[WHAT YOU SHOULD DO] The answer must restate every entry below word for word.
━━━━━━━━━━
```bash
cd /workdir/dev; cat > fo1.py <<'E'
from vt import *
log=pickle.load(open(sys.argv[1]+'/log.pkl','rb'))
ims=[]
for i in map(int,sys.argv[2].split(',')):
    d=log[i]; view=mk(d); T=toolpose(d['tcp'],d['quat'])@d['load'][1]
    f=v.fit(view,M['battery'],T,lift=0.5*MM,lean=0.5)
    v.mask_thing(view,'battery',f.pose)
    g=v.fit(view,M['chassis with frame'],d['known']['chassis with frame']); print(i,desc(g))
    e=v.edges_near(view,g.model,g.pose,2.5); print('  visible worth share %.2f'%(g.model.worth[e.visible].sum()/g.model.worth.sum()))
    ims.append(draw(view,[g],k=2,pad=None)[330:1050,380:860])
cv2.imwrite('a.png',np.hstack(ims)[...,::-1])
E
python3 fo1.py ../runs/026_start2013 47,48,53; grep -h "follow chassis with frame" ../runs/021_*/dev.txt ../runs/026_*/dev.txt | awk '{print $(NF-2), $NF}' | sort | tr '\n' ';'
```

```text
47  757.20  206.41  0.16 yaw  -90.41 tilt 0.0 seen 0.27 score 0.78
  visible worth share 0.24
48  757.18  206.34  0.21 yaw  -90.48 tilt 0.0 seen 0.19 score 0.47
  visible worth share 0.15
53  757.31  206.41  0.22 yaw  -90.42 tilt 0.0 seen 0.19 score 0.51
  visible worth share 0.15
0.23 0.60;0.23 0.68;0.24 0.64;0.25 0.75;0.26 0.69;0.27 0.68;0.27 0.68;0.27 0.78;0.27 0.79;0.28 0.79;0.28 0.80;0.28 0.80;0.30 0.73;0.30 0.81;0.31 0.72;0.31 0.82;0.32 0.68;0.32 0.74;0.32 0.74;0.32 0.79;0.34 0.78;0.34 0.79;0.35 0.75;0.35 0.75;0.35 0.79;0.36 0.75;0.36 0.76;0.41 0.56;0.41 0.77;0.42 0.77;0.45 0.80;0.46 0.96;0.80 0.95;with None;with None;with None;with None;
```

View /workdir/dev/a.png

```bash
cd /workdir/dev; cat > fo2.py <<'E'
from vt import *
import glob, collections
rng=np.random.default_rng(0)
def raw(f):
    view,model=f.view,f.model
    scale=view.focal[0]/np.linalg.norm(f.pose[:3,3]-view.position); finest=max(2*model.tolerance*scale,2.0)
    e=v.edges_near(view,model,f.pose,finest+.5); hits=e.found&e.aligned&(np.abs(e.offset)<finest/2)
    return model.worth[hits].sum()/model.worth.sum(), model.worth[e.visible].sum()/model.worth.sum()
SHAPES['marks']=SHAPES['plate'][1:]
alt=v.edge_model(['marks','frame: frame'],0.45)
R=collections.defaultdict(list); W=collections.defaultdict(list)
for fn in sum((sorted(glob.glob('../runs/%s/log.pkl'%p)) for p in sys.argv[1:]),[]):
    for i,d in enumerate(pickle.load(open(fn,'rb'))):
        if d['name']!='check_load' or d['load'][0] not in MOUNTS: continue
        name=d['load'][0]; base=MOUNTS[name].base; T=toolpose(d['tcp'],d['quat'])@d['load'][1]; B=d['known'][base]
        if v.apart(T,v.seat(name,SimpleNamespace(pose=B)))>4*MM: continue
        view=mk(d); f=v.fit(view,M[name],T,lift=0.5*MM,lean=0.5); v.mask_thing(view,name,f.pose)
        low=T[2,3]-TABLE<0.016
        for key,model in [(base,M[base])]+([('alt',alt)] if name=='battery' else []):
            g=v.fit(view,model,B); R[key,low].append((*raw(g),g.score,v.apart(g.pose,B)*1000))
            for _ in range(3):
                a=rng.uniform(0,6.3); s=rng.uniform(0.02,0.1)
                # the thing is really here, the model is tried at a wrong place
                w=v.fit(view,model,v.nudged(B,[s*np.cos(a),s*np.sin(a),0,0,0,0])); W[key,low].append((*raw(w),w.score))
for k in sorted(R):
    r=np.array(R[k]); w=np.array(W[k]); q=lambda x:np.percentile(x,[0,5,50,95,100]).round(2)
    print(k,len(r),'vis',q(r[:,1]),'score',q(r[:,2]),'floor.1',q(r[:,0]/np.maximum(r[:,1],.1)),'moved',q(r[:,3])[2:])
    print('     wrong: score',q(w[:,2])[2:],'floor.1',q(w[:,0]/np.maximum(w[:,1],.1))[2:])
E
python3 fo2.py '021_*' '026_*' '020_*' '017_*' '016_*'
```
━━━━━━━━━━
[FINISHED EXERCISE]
```bash
cd /workdir/dev; cat > fo1.py <<'E'
from vt import *
log=pickle.load(open(sys.argv[1]+'/log.pkl','rb'))
ims=[]
for i in map(int,sys.argv[2].split(',')):
    d=log[i]; view=mk(d); T=toolpose(d['tcp'],d['quat'])@d['load'][1]
    f=v.fit(view,M['battery'],T,lift=0.5*MM,lean=0.5)
    v.mask_thing(view,'battery',f.pose)
    g=v.fit(view,M['chassis with frame'],d['known']['chassis with frame']); print(i,desc(g))
    e=v.edges_near(view,g.model,g.pose,2.5); print('  visible worth share %.2f'%(g.model.worth[e.visible].sum()/g.model.worth.sum()))
    ims.append(draw(view,[g],k=2,pad=None)[330:1050,380:860])
cv2.imwrite('a.png',np.hstack(ims)[...,::-1])
E
python3 fo1.py ../runs/026_start2013 47,48,53; grep -h "follow chassis with frame" ../runs/021_*/dev.txt ../runs/026_*/dev.txt | awk '{print $(NF-2), $NF}' | sort | tr '\n' ';'
```

```text
47  757.20  206.41  0.16 yaw  -90.41 tilt 0.0 seen 0.27 score 0.78
  visible worth share 0.24
48  757.18  206.34  0.21 yaw  -90.48 tilt 0.0 seen 0.19 score 0.47
  visible worth share 0.15
53  757.31  206.41  0.22 yaw  -90.42 tilt 0.0 seen 0.19 score 0.51
  visible worth share 0.15
0.23 0.60;0.23 0.68;0.24 0.64;0.25 0.75;0.26 0.69;0.27 0.68;0.27 0.68;0.27 0.78;0.27 0.79;0.28 0.79;0.28 0.80;0.28 0.80;0.30 0.73;0.30 0.81;0.31 0.72;0.31 0.82;0.32 0.68;0.32 0.74;0.32 0.74;0.32 0.79;0.34 0.78;0.34 0.79;0.35 0.75;0.35 0.75;0.35 0.79;0.36 0.75;0.36 0.76;0.41 0.56;0.41 0.77;0.42 0.77;0.45 0.80;0.46 0.96;0.80 0.95;with None;with None;with None;with None;
```

View /workdir/dev/a.png

```bash
cd /workdir/dev; cat > fo2.py <<'E'
from vt import *
import glob, collections
rng=np.random.default_rng(0)
def raw(f):
    view,model=f.view,f.model
    scale=view.focal[0]/np.linalg.norm(f.pose[:3,3]-view.position); finest=max(2*model.tolerance*scale,2.0)
    e=v.edges_near(view,model,f.pose,finest+.5); hits=e.found&e.aligned&(np.abs(e.offset)<finest/2)
    return model.worth[hits].sum()/model.worth.sum(), model.worth[e.visible].sum()/model.worth.sum()
SHAPES['marks']=SHAPES['plate'][1:]
alt=v.edge_model(['marks','frame: frame'],0.45)
R=collections.defaultdict(list); W=collections.defaultdict(list)
for fn in sum((sorted(glob.glob('../runs/%s/log.pkl'%p)) for p in sys.argv[1:]),[]):
    for i,d in enumerate(pickle.load(open(fn,'rb'))):
        if d['name']!='check_load' or d['load'][0] not in MOUNTS: continue
        name=d['load'][0]; base=MOUNTS[name].base; T=toolpose(d['tcp'],d['quat'])@d['load'][1]; B=d['known'][base]
        if v.apart(T,v.seat(name,SimpleNamespace(pose=B)))>4*MM: continue
        view=mk(d); f=v.fit(view,M[name],T,lift=0.5*MM,lean=0.5); v.mask_thing(view,name,f.pose)
        low=T[2,3]-TABLE<0.016
        for key,model in [(base,M[base])]+([('alt',alt)] if name=='battery' else []):
            g=v.fit(view,model,B); R[key,low].append((*raw(g),g.score,v.apart(g.pose,B)*1000))
            for _ in range(3):
                a=rng.uniform(0,6.3); s=rng.uniform(0.02,0.1)
                # the thing is really here, the model is tried at a wrong place
                w=v.fit(view,model,v.nudged(B,[s*np.cos(a),s*np.sin(a),0,0,0,0])); W[key,low].append((*raw(w),w.score))
for k in sorted(R):
    r=np.array(R[k]); w=np.array(W[k]); q=lambda x:np.percentile(x,[0,5,50,95,100]).round(2)
    print(k,len(r),'vis',q(r[:,1]),'score',q(r[:,2]),'floor.1',q(r[:,0]/np.maximum(r[:,1],.1)),'moved',q(r[:,3])[2:])
    print('     wrong: score',q(w[:,2])[2:],'floor.1',q(w[:,0]/np.maximum(w[:,1],.1))[2:])
E
python3 fo2.py '021_*' '026_*' '020_*' '017_*' '016_*'
```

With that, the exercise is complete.